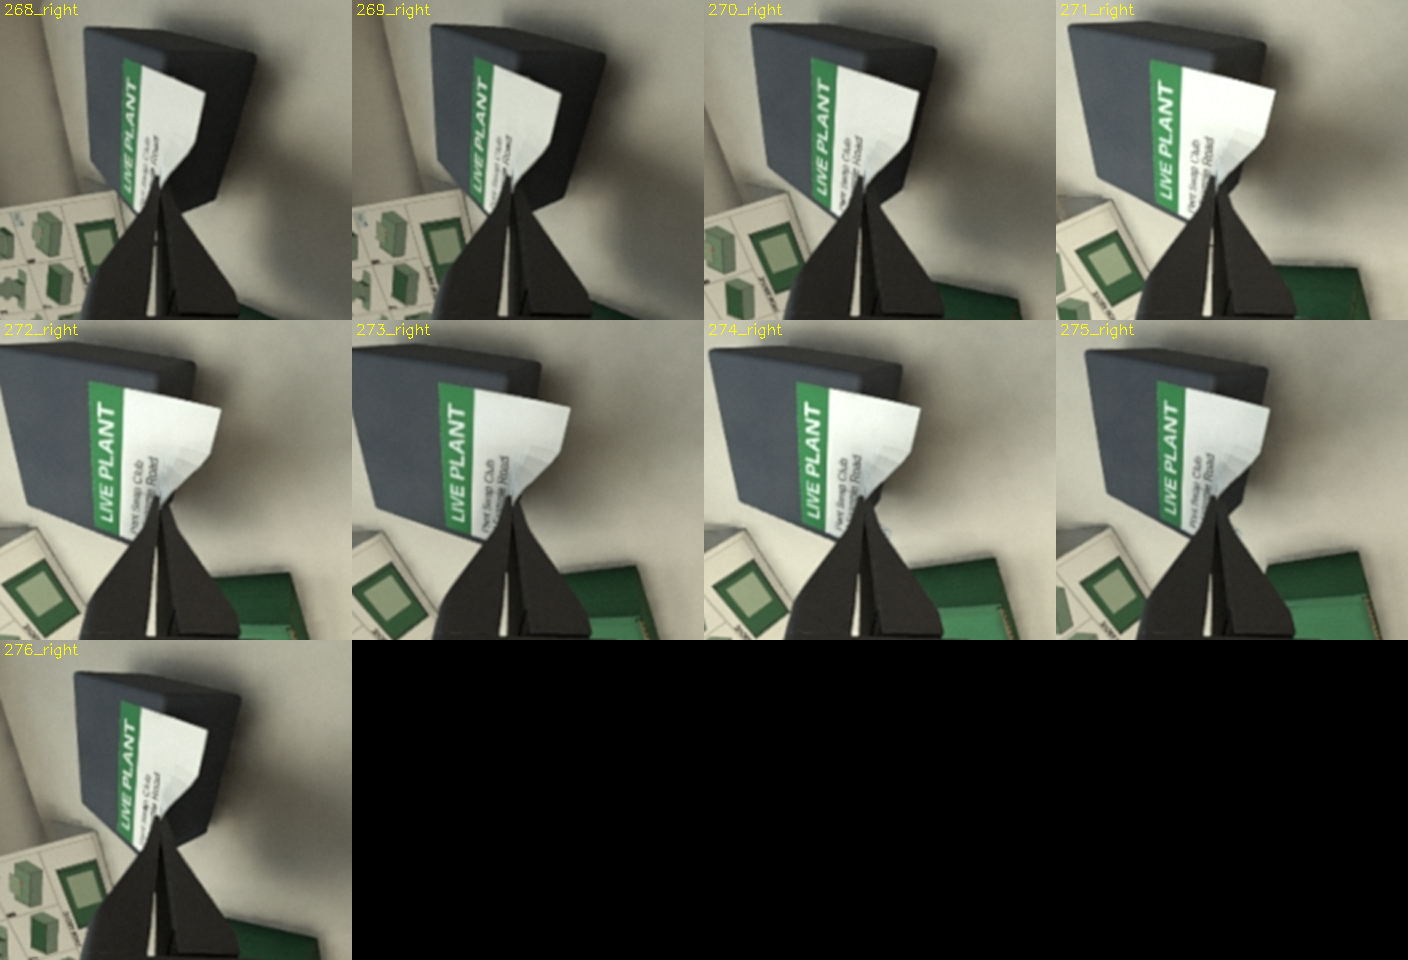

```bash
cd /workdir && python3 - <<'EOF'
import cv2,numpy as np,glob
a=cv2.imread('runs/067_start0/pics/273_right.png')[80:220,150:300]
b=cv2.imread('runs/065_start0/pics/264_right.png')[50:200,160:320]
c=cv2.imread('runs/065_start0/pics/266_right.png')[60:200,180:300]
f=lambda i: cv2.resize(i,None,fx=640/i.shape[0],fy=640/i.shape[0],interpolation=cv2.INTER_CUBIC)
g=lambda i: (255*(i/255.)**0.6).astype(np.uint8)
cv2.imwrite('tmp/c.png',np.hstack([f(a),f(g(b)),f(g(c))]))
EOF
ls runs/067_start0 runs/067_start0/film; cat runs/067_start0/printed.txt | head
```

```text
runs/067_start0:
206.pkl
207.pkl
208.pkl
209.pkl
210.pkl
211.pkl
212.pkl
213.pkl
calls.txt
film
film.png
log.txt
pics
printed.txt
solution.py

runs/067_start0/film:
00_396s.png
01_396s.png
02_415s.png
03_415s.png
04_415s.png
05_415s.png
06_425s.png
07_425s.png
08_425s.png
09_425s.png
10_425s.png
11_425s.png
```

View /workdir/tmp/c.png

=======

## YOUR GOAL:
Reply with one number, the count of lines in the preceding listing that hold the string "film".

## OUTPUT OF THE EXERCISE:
4